How to perform pagination in azure data factory using Rest API
REST APIs typically have some mechanism to transmit large volumes of records broken up into pages of results. In this post, I describe how to perform pagination in azure data factory or Synapse pipeline using the Azure REST API.
Table of Contents
What is pagination
Azure REST API limits the number of items it returns per result, so when the results are too large to be returned in one response we need need to make multiple calls to the rest API.
So when the results are too large to be returned on one page, the response includes the “nextLink” which is the “URL” pointing to the next page to call and this continues until we reach the last page.
Here is an example of the “nextlinK” property returned in the body response:
{
"value": [
<returned-items>
],
"nextLink": "https://management.azure.com/{operation}?api-version={version}&%24skiptoken={token}"
}
Now let’s see how to create a simple pipeline to perform pagination in azure data factory.

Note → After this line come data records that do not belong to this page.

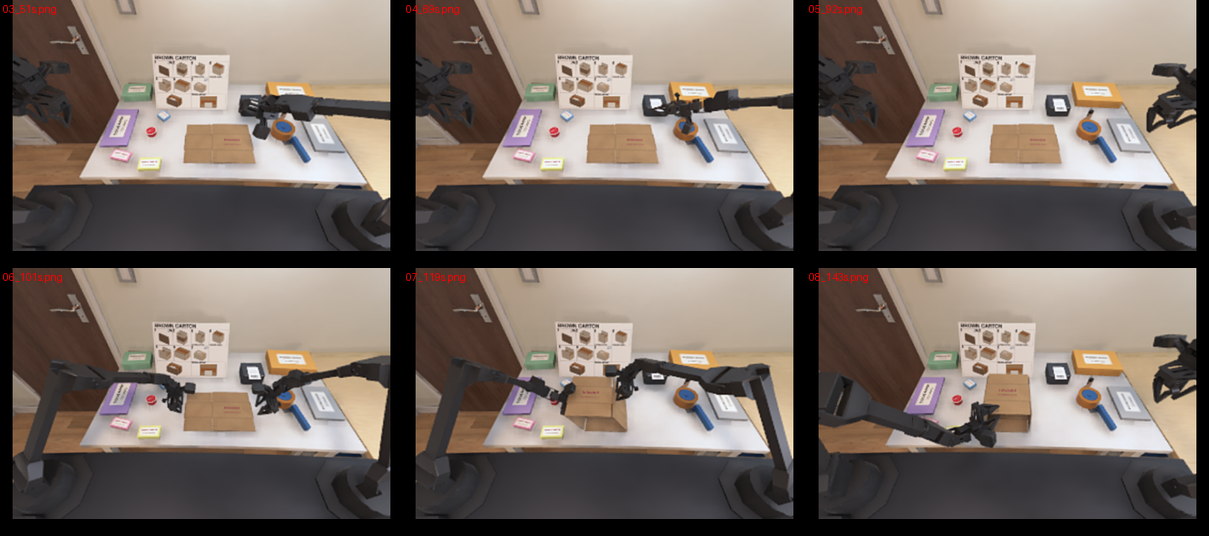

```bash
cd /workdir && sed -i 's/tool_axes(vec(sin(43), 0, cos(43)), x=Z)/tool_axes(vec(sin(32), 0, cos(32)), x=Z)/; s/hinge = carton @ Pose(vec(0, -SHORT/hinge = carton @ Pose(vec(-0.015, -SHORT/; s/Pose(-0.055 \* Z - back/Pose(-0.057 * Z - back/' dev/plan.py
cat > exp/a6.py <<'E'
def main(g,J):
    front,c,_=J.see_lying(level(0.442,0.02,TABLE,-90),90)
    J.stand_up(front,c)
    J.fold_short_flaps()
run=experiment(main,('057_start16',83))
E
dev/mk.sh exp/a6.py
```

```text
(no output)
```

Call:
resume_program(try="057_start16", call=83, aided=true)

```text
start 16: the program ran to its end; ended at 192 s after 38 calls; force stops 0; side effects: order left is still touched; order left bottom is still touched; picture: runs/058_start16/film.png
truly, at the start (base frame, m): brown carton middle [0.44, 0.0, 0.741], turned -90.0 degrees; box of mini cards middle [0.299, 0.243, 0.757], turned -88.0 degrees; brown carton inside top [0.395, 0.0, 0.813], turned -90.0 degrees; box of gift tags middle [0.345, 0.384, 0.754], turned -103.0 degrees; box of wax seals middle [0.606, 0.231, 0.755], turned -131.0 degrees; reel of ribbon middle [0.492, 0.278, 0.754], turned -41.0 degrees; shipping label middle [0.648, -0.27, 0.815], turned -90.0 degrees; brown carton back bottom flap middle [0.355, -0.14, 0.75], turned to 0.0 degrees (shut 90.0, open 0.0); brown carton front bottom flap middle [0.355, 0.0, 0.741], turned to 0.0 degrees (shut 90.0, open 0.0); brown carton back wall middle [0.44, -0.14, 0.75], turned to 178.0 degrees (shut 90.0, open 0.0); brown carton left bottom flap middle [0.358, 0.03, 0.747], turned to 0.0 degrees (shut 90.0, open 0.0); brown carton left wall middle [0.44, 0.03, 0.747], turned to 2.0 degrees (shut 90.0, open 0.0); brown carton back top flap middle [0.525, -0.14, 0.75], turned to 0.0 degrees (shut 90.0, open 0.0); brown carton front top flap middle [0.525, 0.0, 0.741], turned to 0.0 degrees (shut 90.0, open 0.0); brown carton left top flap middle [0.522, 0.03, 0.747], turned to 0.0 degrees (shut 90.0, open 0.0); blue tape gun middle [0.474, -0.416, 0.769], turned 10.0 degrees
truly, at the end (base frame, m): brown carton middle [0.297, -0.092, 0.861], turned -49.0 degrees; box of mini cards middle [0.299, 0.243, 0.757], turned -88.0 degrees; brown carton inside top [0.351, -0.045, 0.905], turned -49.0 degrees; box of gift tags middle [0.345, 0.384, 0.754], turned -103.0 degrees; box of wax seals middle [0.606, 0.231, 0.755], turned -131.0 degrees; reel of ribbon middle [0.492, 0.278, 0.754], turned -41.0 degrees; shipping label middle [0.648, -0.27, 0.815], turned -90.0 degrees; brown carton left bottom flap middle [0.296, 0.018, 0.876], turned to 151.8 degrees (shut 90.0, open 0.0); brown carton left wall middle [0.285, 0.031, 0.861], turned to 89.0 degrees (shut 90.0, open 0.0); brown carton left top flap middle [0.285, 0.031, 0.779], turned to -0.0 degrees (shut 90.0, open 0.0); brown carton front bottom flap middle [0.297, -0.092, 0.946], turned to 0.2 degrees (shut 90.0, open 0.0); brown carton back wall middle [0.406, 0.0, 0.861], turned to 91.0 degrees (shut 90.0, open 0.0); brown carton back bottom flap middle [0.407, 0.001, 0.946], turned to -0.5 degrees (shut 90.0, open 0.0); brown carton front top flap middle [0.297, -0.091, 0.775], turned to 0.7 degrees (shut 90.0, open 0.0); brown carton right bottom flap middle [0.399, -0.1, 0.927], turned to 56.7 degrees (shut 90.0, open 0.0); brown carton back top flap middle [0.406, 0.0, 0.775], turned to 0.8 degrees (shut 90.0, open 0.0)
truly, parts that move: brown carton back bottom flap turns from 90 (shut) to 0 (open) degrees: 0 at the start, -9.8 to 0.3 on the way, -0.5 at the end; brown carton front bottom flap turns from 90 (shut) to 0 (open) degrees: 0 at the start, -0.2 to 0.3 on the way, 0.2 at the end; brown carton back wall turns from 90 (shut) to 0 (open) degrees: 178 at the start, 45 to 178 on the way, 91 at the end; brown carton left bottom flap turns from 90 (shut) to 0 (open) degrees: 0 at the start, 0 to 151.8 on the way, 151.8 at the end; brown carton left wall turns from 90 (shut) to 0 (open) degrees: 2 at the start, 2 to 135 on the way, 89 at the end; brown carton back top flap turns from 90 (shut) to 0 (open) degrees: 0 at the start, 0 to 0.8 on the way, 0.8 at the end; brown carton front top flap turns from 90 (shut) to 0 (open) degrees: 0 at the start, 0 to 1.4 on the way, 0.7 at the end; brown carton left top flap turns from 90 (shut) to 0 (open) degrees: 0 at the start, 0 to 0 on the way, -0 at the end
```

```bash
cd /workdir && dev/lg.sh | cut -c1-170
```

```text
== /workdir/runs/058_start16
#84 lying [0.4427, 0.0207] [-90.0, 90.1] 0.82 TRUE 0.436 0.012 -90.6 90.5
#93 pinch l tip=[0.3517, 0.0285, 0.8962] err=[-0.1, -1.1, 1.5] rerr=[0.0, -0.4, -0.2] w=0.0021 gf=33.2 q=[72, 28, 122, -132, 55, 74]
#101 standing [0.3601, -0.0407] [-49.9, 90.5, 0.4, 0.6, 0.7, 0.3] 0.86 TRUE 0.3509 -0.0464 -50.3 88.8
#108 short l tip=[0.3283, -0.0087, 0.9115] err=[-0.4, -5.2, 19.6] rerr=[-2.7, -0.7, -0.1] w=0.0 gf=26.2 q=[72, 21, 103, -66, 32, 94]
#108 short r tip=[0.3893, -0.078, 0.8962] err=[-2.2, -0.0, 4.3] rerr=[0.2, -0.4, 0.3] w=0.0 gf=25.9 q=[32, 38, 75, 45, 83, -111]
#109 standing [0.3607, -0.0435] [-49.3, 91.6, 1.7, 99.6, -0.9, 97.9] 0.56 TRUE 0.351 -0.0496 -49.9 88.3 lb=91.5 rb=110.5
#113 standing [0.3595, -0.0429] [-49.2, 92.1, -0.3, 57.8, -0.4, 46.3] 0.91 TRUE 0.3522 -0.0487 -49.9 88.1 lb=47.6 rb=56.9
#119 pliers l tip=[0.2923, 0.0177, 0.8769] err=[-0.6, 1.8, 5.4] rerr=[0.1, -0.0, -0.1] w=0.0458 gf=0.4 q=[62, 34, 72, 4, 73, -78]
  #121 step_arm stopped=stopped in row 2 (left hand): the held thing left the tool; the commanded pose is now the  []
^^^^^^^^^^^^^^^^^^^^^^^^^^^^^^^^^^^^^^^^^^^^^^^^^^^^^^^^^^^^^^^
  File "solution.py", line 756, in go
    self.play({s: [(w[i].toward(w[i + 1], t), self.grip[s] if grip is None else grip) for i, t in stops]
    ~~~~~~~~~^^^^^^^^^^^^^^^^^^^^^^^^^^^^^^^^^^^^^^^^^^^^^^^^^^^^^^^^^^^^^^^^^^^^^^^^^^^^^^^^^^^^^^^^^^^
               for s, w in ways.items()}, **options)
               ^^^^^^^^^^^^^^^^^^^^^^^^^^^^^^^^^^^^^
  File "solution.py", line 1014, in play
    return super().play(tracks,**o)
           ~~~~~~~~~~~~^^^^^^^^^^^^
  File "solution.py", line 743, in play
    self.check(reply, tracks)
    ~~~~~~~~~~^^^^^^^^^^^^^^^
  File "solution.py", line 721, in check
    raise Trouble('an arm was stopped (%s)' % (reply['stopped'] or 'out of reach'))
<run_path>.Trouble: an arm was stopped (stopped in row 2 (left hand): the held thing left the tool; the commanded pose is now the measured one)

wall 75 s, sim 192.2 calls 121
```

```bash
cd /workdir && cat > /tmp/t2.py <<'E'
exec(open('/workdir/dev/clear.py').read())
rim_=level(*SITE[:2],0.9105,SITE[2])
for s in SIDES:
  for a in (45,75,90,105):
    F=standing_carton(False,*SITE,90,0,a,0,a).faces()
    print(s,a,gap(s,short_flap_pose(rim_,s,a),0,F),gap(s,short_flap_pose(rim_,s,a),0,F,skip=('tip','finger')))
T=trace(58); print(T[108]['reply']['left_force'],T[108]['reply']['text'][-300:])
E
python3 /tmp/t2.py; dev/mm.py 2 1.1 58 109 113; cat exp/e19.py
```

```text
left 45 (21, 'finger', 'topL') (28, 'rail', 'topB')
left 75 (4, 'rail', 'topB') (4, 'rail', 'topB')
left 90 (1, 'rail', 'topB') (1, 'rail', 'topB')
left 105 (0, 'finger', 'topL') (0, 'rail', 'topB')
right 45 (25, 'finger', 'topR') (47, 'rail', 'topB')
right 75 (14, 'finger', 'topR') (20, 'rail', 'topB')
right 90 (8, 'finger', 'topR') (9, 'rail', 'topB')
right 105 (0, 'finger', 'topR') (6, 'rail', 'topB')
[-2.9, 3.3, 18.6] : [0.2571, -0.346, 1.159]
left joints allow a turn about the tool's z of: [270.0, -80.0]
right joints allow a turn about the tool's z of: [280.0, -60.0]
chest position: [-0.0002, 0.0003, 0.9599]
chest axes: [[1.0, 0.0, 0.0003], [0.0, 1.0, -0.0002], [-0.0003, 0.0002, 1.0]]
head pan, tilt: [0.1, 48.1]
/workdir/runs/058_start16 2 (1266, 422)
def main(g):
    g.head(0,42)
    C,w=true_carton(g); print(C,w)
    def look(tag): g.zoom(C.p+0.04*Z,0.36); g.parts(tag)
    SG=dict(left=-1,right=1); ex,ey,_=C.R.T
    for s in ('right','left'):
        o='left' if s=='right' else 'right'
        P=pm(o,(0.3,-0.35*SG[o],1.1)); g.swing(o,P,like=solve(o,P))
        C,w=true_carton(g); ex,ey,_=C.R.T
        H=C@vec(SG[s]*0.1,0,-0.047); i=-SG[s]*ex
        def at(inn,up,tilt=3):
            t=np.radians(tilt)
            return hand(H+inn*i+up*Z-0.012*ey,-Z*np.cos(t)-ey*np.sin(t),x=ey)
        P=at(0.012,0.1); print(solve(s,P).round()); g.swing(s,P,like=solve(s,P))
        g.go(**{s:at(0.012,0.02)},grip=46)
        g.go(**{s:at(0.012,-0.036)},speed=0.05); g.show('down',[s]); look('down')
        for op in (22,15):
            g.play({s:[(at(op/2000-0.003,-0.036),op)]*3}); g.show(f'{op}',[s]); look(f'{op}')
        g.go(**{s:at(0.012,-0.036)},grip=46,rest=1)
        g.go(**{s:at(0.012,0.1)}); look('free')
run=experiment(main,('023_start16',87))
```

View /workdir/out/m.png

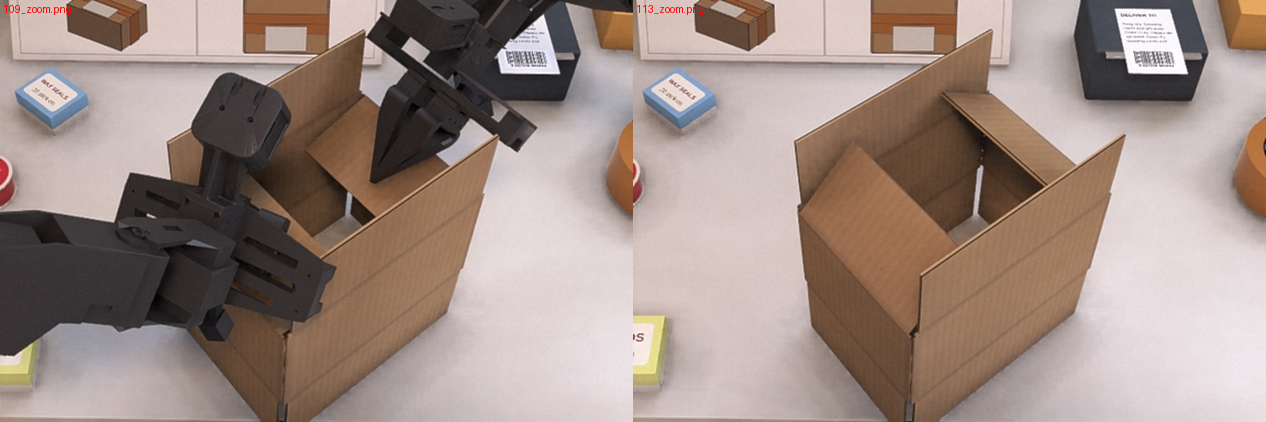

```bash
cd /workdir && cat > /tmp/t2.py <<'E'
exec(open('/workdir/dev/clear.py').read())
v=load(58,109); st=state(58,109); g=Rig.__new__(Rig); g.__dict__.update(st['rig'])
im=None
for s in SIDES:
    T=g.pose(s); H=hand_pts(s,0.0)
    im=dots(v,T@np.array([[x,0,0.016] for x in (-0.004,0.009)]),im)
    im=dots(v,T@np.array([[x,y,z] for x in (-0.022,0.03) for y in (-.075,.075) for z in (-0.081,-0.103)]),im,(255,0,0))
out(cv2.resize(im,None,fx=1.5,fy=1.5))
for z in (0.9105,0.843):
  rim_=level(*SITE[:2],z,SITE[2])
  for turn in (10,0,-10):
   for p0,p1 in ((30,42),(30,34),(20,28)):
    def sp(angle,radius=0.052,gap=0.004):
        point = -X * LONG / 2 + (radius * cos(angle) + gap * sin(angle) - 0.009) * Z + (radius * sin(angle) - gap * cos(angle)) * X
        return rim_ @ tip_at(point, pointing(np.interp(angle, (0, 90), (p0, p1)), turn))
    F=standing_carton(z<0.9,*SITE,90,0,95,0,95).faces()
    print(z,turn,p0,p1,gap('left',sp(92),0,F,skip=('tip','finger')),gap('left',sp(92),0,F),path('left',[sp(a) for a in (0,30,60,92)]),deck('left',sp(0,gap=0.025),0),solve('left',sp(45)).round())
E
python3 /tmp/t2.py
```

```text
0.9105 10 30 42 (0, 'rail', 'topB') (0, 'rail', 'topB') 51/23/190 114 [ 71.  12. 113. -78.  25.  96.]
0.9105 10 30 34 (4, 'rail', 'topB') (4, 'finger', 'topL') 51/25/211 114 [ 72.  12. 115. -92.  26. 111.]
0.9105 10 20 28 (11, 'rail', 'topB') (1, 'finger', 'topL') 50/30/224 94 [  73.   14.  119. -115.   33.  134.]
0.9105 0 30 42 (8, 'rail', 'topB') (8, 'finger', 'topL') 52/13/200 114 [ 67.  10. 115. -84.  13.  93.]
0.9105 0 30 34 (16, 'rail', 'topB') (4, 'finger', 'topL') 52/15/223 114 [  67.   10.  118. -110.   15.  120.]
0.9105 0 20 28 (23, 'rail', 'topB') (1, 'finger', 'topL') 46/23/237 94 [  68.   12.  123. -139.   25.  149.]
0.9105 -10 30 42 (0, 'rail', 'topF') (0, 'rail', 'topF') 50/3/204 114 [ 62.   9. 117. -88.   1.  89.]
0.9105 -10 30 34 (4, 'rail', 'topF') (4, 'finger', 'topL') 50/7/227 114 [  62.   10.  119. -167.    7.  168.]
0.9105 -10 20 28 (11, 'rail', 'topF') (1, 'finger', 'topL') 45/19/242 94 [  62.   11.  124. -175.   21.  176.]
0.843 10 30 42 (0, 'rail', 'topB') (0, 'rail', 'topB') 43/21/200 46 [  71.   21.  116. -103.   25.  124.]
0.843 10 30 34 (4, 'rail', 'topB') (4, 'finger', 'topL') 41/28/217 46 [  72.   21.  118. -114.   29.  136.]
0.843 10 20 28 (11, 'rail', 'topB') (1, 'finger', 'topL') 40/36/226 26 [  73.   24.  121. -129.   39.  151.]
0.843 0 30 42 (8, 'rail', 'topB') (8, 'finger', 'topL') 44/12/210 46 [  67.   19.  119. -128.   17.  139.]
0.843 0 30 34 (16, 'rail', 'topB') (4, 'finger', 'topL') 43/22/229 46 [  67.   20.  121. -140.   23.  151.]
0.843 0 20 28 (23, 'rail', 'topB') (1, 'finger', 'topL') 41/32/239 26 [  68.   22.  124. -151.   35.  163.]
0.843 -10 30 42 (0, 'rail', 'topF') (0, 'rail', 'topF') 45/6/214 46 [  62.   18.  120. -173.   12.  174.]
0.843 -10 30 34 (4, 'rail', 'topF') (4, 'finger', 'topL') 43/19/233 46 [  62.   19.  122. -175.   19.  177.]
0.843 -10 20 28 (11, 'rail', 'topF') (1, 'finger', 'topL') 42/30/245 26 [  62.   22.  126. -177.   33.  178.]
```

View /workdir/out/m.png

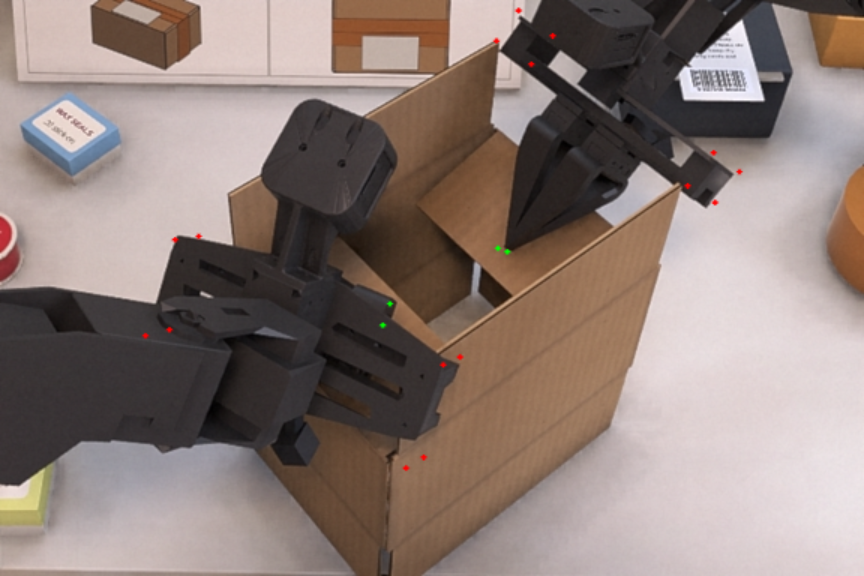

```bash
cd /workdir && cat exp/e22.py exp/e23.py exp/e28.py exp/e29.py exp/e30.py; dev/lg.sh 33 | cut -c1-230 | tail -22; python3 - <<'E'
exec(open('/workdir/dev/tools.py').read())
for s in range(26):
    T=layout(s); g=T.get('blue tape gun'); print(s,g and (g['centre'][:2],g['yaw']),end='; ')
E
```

Pipeline to perform pagination in azure data factory
Get the list of datasets by Factory
For this pipeline, we will retrieve the list of datasets by Factory, this can be useful to retrieve this information when building an enterprise data catalog or data lineage.
At the time of writing this post, the maximum number of datasets that can be returned per request is 50 and there are 67 datasets in my Factory so I need to make two calls to retrieve the whole list.
You can try the Azure rest API and retrieve the URL to call here
And here is the number of datasets in my ADF:
Use Copy activity
The good news is that there’s a built-in function that allows us to perform pagination in azure data factory very easily (This technique applies to ADF and Synapse pipeline for dataflow it is slightly different).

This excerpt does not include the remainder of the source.